Previous studies of our lab focused on the quantification of thymus colonization and identified thymus entry to be dependent on expression of the chemokine receptors CCR7 and CCR9 (Krueger et al., 2010; Ziętara et al., 2015). CCR7/9 double knockout (DKO) mice are almost completely devoid of the most immature thymocyte populations (DN1 and DN2), but show near normal DN3 cellularity. Interestingly, a similar defect during early development but a virtually complete recovery of later stages and total thymocyte numbers was also observed in thymi of miR-17~92 deficient mice. Here, a failure of prethymic IL-7 signaling dampens early T-cell development (Regelin et al., 2015). For this reason, we hypothesized a tight regulation of thymocyte population size through alterations in the underlying cell cycle kinetics.
In this thesis, we employed in vivo single- and dual-nucleoside pulse labeling combined with determination of DNA replication over time in different WT thymocyte subsets at steady-state. Based on this, we assessed alterations in cell cycle kinetics of CCR7/9 and miR-17~92 defcicient mice and identified compensatory mechanisms of thymocytes on the level of cell cycle phase distribution and cell cycle speed. In addition, single-cell RNA sequencing helped to obtain information on cell cycle dynamics of early thymocyte subsets, exemplarily shown for WT and CCR7/9 DKO mice. Lastly, we performed cell cycle analyses in a model of endogenous thymic repair upon sublethal total body irradiation which provided insight into intrathymic cell cycle regulation as an adjustable system to re-establish normal thymus cellularity.

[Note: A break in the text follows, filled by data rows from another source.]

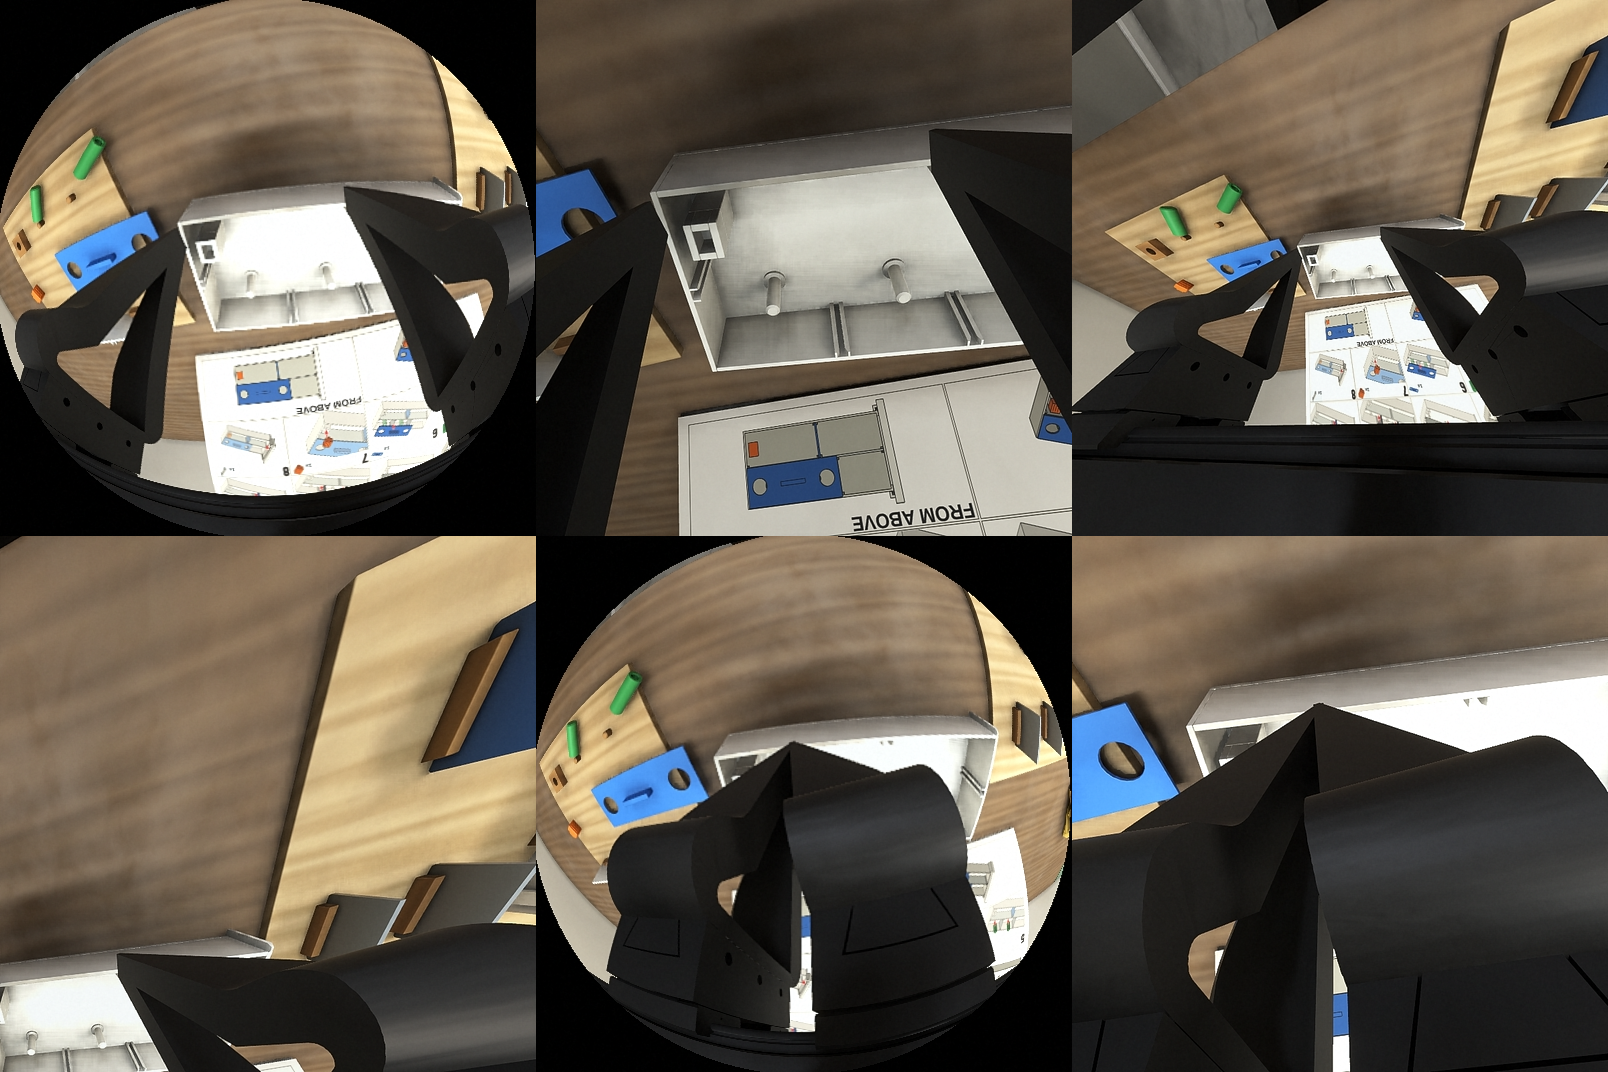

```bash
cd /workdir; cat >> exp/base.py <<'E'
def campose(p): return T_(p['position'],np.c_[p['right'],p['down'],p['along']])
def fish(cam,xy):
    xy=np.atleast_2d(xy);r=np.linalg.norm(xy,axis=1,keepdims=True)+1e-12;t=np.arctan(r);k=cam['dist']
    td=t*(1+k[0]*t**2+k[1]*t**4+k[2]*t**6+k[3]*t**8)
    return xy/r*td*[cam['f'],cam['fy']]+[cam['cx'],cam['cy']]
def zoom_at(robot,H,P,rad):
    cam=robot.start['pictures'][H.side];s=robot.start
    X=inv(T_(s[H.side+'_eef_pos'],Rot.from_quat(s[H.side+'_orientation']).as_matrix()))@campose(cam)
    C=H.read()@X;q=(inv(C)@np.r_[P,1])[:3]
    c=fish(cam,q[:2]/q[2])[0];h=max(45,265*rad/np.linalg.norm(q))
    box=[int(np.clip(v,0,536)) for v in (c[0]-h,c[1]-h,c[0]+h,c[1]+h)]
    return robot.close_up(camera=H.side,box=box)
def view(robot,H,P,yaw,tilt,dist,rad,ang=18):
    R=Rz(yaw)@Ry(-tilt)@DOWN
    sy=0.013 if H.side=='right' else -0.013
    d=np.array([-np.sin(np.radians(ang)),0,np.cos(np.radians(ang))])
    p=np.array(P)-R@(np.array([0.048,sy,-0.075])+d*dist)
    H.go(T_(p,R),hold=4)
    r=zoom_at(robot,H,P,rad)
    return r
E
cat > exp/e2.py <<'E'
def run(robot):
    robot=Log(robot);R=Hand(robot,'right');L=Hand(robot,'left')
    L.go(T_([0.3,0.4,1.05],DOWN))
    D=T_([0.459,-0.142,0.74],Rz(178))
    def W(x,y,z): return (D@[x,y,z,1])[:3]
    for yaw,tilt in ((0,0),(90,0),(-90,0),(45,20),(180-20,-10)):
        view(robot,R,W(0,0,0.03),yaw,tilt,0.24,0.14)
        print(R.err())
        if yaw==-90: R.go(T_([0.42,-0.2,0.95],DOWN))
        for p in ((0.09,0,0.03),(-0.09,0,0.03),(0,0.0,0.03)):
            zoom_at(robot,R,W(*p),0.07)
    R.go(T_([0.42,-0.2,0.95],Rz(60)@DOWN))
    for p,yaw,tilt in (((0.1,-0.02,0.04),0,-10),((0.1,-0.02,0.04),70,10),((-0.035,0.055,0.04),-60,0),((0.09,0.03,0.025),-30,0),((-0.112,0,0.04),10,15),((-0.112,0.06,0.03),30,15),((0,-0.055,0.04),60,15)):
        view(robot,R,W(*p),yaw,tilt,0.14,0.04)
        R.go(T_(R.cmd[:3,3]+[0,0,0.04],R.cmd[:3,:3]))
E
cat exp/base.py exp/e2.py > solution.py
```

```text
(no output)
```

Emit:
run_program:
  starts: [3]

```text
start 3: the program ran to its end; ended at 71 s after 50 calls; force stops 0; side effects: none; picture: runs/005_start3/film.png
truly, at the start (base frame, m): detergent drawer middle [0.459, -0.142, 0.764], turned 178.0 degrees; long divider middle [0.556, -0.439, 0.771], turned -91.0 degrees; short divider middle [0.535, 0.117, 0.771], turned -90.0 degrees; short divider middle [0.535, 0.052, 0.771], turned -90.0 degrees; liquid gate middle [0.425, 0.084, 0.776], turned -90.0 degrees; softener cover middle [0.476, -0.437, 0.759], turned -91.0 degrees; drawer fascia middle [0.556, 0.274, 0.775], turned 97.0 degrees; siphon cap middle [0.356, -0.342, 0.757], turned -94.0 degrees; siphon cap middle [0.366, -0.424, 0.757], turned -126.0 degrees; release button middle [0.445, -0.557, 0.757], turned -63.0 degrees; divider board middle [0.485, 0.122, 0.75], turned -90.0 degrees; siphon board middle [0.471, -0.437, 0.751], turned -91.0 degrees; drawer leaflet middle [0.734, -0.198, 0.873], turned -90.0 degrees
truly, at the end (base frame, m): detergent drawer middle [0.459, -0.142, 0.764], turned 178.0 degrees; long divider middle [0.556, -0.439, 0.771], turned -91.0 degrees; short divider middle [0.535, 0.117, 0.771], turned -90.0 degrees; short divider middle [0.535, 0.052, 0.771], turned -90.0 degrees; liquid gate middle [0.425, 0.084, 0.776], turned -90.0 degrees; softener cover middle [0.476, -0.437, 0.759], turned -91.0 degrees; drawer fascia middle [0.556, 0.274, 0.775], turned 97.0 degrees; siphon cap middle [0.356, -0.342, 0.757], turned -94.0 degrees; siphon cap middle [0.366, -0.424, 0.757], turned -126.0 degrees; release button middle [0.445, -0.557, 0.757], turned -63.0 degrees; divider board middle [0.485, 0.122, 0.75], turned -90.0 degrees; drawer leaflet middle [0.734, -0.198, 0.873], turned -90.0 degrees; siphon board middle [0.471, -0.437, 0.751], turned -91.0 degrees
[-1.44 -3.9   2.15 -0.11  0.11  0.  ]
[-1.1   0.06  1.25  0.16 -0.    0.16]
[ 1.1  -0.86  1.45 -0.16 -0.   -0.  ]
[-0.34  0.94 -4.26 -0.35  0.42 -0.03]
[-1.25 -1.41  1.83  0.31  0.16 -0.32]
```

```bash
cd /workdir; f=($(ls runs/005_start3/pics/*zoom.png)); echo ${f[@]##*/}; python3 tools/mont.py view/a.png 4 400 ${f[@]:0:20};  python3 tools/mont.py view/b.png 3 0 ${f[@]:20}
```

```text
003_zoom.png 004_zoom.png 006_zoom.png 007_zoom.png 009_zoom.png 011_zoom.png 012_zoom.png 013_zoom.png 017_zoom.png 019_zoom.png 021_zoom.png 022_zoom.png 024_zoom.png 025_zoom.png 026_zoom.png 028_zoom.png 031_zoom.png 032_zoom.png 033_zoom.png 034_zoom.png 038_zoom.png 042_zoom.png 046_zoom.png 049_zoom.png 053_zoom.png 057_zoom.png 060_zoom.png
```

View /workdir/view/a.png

In the second part of the thesis, we addressed the role of miR-21 in the thymus. In various studies, we and others identified miRNAs as key posttranscriptional regulators of the immune system and especially for T-cell development (Regelin et al. 2015; Mildner et al. 2017; Li et al. 2007; Ebert et al. 2009; Ziętara et al. 2013; Schaffert et al. 2015). The dynamic expression of miR-21 during T-cell development (Neilson et al. 2007; Kirigin et al. 2012; Kuchen et al. 2010) prompted us to hypothesize that miR-21 has a regulatory function in the thymus. A miR 21-knockout mouse model allowed us to study the role of this miRNA for the development of T-cells in the thymus and the maintenance of T-cells in the periphery. In addition, we performed competitive bone marrow chimera experiments in the context of miR-21 deficiency and overexpression. Further insights were provided by exploring the function of miR-21 in negative selection in vivo as well as in T-cell differentiation in coculture experiments in vitro. To unravel implications of miR-21 to regulate cellular stress responses, we assessed the contribution of miR-21 in a model of endogenous regeneration of the thymus after sublethal irradiation. We could not provide evidence for a prominent role for miR-21 during T-cell development. Together, our experiments revealed that miR-21 is largely dispensable for physiologic T-cell development despite high and dynamic expression in the thymus (Kunze Schumacher et al., 2018). The apparent discrepancy between dynamic expression but lack of a regulatory function in the thymus led us to conclude that miR-21 is rather fine tuning T-cell responses than controlling a developmental event.